Moreover, post-agreement prosperity may elude the parties. A family's assets may be worth less at the time of enforcement than when the agreement was executed. In that case, enforcement of the agreement may be inequitable to the obligor.
It is apparent that the agreement is also unfair when measured in 1994. At that time, plaintiff's net worth exceeded $11,000,000, and post-martial assets were $8,000,000. Thus, $540,000 is approximately seven percent of the 1994 assets. The parties built a home at the Saint Andrews Club in Florida after executing the agreement. It is in joint names and defendant is entitled to one-half of the $1,200,000 equity, or $600,000. Even considering this asset, defendant's distribution is less than fifteen per cent of the marital estate. In light of the inherently coercive circumstances leading to the agreement, the result is unfair, inequitable and unenforceable. The trial court, on remand, must make determinations regarding equitable distribution and alimony, and other ancillary economic issues, if any.
Defendant also contended below that she had invested the initial $40,000 payment in one of plaintiff's real estate projects called Della Presta. The trial court ruled that defendant "has failed to sustain her burden of proof with respect to any alleged ownership interest in said property." This determination is supported by evidence in the record and it is affirmed.
Defendant's trial counsel sought counsel fees in the amount of $137,188.99. The court awarded defendant $35,000. Defendant contends that the counsel fee award was inadequate.
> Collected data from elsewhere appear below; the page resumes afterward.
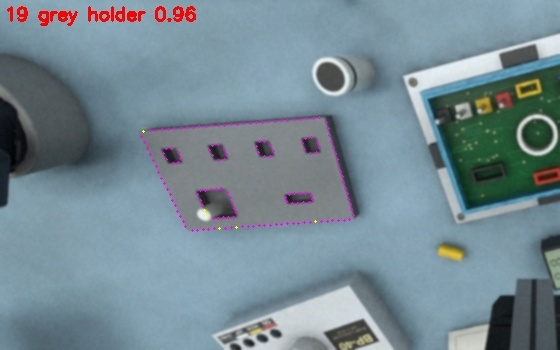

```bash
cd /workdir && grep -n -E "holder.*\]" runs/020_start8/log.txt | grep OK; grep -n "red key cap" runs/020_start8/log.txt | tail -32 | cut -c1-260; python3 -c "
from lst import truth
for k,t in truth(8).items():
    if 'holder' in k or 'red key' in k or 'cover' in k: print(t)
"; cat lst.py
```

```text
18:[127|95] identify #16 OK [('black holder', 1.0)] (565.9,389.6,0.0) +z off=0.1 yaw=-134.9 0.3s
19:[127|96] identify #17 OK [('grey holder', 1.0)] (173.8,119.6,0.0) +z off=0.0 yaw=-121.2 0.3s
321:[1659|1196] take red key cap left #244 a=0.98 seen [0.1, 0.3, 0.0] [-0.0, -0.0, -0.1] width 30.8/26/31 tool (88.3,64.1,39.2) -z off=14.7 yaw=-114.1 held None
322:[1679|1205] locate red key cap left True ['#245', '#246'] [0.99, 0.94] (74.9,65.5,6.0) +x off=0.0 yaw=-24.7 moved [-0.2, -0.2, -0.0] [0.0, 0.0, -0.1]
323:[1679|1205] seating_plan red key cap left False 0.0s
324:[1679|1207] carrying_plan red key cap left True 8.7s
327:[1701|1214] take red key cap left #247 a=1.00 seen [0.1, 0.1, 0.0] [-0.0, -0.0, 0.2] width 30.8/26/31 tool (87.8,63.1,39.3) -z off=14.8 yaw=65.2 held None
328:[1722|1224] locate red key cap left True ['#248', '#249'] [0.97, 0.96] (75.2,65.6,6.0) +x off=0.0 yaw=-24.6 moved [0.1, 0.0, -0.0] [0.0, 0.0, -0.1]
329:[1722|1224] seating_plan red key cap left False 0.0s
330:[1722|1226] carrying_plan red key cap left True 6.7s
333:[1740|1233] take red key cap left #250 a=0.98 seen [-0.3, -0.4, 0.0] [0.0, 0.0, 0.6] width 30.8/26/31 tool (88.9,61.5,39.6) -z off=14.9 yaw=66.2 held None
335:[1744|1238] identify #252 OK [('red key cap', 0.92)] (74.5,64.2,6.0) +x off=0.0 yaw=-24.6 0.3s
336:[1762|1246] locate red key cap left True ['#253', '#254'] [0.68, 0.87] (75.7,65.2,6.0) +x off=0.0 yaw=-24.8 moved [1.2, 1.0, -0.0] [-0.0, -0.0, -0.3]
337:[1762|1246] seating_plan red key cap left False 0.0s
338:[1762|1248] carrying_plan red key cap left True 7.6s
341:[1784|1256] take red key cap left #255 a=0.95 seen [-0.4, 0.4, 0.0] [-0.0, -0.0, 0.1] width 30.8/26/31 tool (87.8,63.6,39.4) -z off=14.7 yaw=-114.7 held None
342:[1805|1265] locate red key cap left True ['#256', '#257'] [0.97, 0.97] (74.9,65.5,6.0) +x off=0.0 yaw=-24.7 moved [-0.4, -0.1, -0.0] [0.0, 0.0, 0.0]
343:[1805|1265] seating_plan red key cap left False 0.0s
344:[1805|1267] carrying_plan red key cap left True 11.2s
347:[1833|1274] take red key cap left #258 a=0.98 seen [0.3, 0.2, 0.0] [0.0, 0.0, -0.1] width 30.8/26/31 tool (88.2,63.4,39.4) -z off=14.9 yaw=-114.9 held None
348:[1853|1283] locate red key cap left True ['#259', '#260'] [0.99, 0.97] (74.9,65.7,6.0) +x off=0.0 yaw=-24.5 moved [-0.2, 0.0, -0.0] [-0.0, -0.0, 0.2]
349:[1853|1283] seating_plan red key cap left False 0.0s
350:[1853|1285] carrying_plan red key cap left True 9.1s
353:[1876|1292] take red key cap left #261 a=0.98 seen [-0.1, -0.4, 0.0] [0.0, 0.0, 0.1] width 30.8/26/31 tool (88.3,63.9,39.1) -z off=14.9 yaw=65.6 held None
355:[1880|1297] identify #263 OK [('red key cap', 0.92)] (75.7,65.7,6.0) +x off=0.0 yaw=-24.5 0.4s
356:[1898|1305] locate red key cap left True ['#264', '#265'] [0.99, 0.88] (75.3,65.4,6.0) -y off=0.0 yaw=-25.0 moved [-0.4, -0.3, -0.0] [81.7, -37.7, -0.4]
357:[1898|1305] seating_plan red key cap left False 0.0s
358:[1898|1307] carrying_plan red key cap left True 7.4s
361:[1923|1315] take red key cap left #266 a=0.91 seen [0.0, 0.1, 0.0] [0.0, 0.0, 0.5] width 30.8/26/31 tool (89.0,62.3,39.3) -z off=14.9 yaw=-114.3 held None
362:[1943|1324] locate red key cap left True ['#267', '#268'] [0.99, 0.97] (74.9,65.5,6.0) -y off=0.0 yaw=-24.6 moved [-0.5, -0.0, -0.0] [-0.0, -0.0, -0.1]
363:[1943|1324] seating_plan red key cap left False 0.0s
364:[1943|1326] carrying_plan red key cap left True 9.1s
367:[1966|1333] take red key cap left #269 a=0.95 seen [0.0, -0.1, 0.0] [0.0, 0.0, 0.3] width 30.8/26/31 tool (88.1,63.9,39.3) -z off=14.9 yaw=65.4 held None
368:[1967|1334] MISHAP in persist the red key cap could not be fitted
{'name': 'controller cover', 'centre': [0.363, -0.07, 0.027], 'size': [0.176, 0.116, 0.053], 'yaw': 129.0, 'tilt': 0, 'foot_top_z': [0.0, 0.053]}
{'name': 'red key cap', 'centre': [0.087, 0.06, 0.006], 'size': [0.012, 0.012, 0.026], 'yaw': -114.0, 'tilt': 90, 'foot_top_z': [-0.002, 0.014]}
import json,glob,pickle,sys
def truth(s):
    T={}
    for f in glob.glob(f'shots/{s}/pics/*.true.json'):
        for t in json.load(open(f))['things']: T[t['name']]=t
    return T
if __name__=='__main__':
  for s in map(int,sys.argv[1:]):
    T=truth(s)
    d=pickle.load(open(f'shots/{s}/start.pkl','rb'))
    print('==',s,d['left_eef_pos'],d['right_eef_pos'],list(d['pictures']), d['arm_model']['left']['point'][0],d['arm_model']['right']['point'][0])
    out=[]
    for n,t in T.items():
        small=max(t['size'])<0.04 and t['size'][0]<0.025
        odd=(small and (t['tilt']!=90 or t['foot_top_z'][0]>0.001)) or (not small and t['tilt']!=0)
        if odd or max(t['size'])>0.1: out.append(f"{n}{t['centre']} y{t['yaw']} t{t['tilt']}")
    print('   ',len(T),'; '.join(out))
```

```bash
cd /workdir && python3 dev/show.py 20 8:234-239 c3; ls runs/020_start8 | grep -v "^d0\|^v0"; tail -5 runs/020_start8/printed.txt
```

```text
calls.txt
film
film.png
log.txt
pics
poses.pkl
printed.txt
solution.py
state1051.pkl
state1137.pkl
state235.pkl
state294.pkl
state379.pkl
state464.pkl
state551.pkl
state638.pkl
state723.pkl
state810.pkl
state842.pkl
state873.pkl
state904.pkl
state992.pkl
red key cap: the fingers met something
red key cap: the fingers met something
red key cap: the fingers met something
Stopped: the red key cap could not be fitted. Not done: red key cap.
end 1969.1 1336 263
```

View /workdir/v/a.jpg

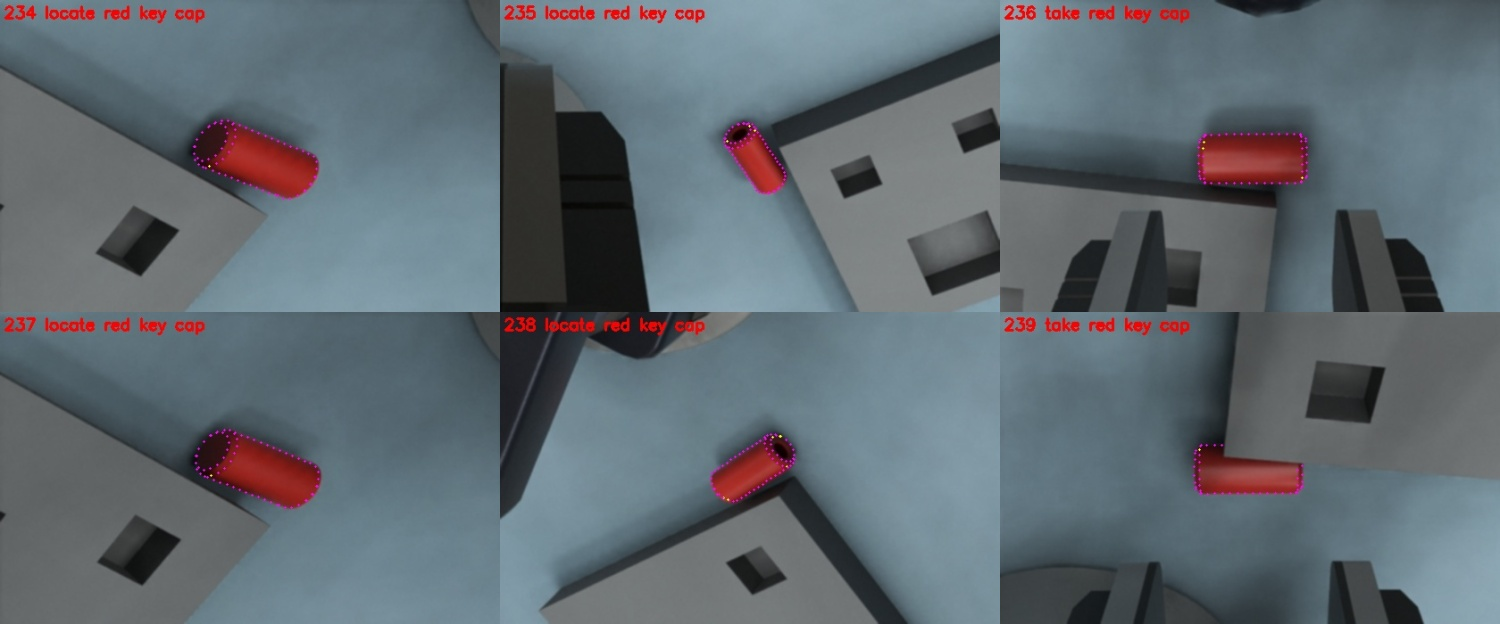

The trial court did not adequately explain why it limited the award to $35,000, other than noting that defendant "has present assets totaling $385,000 and will receive a substantial sum from the sale of the house at St. Andrews." Perhaps the court was influenced by the fact that defendant's attempt to invalidate the agreement had failed. In any event, we vacate the counsel fee award because of the outstanding issues regarding equitable distribution and alimony. On remand, counsel fees shall be considered anew when all other issues are resolved.
Plaintiff cross-appealed. He contends that the court erred in not crediting $166,000 in court-ordered pendente lite support payments against the $500,000 obligation contained in the agreement. Plaintiff also contends that the court erred in admitting tape recordings of telephone conversations which defendant offered in support of her contention that they had agreed to nullify the agreement. Both contentions are moot, and the cross-appeal is dismissed.
The order dated October 25, 1996, determining that the agreement is enforceable, is reversed. Paragraph two of the
July 9, 1997 divorce judgment, awarding counsel fees in the amount of $35,000, is vacated. In all other respects the judgment of divorce is affirmed. The case is remanded for further proceedings consistent with this opinion.